One Lost Summer is very much a summer novel; it is also in many ways a Noir novel. Rex Allen loves star quality in women. He moves into a new house in a heat wave with few possessions apart from two photographs of his dead daughter. His next door neighbour, beautiful Evangeline Glass invites him over to one of her many summer parties, where he meets her friends and possessive husband Harry. Rex feels he knows Evangeline intimately. He starts to spy on her and becomes convinced she is someone other than who she pretends to be. When he discovers she has a lover, he blackmails her into playing a game of identity that ends in disaster.
One Lost Summer is a novel about obsession, love, memory and identity, and much more. It explores the things that make us feel we have an identity and what happens when those things are removed from us, as well as the extent to which we can know anyone, even ourselves. It also about how much we understand the irrational impulses that drive us.
Rex Allen, the protagonist, might say it is about what happens when you forget. Evangeline, his beautiful next door neighbour, might say it is about being trapped and the things you do to escape. Coral, the character around whom much of the drama revolves, might say it is about reality and how easy it is to manipulate it. Harry, Evangeline’s husband, might say it is about lies and liars.
PDB: Do you think One Lost Summer is specifically a ‘London’ novel, or could it be set in any city?
I think the events it describes could take place in any city or suburbia, since the themes that are central to the novel, identity, the nature of reality, the extent to which we can know anyone, obsession, voyeurism, and loss, are universal themes. I think One Lost Summer is a London novel because I have set it within the lifestyles of an affluent set of people living in Greater London.
PDB: One of the themes of the novel is people seeing what they think they see rather than what they actually see. Do you think self-deception is a common human trait?
I do. I believe it is extremely hard for people to see themselves. One of the things I look at closely is how much we know anyone. TS Eliot wrote ‘humankind cannot bear very much reality’.
I don’t think writing about a subject makes you akin to it. Writers watch and observe, voyeurism is a pathology that is linked to a compulsion to spy on others.
PDB: There are quite a few broken and dysfunctional rich people in One Lost Summer.
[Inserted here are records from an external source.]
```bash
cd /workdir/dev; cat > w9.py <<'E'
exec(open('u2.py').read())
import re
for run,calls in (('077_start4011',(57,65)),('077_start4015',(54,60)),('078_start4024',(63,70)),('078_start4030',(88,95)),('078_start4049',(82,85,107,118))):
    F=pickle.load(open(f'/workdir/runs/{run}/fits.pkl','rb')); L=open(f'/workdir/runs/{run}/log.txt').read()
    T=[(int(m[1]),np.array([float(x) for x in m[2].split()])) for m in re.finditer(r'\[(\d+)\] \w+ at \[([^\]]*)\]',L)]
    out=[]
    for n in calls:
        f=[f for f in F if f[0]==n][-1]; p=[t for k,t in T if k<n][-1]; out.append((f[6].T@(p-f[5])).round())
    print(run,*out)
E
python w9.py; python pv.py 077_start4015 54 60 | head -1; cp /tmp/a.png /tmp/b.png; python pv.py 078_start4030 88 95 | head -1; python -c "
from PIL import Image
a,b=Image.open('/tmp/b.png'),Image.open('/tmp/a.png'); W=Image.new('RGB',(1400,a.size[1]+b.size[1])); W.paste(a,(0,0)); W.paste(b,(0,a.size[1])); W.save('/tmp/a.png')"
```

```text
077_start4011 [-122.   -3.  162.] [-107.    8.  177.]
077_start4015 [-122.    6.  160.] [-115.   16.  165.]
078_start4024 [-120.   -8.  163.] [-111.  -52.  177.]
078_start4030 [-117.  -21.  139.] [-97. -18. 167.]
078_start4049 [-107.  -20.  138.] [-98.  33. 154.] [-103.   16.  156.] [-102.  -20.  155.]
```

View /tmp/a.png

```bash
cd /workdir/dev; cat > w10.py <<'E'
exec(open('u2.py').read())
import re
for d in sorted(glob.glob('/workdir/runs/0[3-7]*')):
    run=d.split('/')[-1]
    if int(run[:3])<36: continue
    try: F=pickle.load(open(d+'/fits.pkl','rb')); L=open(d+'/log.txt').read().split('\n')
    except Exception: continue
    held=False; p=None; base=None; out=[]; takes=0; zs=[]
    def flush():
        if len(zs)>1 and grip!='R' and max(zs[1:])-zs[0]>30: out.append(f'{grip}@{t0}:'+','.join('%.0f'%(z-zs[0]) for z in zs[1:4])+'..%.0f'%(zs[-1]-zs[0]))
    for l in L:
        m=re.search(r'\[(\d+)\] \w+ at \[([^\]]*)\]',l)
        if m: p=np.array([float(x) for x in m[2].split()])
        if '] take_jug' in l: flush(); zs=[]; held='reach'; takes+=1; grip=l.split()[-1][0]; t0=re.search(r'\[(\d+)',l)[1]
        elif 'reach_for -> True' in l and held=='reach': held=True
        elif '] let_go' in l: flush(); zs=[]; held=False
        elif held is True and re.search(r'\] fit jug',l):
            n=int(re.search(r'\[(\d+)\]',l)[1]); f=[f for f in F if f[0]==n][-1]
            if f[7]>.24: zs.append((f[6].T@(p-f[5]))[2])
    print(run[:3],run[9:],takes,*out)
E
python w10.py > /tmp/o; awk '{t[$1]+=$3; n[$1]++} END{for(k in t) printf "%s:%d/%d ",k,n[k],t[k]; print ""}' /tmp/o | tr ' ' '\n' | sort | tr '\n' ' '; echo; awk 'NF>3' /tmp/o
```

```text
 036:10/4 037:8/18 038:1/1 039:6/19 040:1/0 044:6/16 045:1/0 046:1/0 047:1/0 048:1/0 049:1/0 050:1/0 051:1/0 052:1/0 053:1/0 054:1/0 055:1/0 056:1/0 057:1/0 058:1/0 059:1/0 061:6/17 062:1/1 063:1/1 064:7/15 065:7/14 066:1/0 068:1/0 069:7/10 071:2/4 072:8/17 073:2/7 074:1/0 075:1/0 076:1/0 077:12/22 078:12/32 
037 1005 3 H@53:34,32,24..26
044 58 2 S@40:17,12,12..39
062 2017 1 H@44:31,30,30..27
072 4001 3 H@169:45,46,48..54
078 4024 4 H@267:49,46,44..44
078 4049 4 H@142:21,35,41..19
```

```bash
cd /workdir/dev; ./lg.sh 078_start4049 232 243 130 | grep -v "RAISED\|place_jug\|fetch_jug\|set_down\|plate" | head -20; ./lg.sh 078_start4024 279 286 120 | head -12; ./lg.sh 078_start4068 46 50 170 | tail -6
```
Do you think the rich are condemned to be damaged?
I think damage exists at all levels of life. I think wealth can make people targets, I also think damage among the wealthy may have a dramatic element because they grant themselves licences other people may not.
PDB: What’s up next?
I’m off to the States for a book tour for One Lost Summer. Alexandra, the largest publisher in Hungary will, after some delay, be publishing Apostle Rising, my first novel, in Hungarian this December. I have signed a foreign rights contract with Artizan Press in Slovenia for Apostle Rising to be translated into Slovenian. I am writing the sequel.
I have just finished writing a Noir novel for Italian publisher, Atlantis. It will be published at the beginning of next year in both English and Italian. It is about a nomadic Gigolo called Paris Tongue who is the bastard child of a murderer and who gets on the wrong side of the Mafia when he sleeps with a Mafia boss’s wife. He is then hunted across Europe by hit men as he seduces his way from country to country, learning some strange facts along the way.
Paris Tongue is already featured in two novellas I have written for the publisher under their imprint Lite Editions, and The Secret Hour, in which he is introduced and The Edge Of Desire, the sequel, are available as E Books.
Bio: Richard Godwin is the critically acclaimed author of novels Apostle Rising,Mr.Glamour and One Lost Summer. He is a crime and horror writer as well as a produced playwright. He was born in London and obtained a BA and MA in English and American Literature from King’s College London. His stories have been published in many magazines and anthologies. He has 29 distinct works in print.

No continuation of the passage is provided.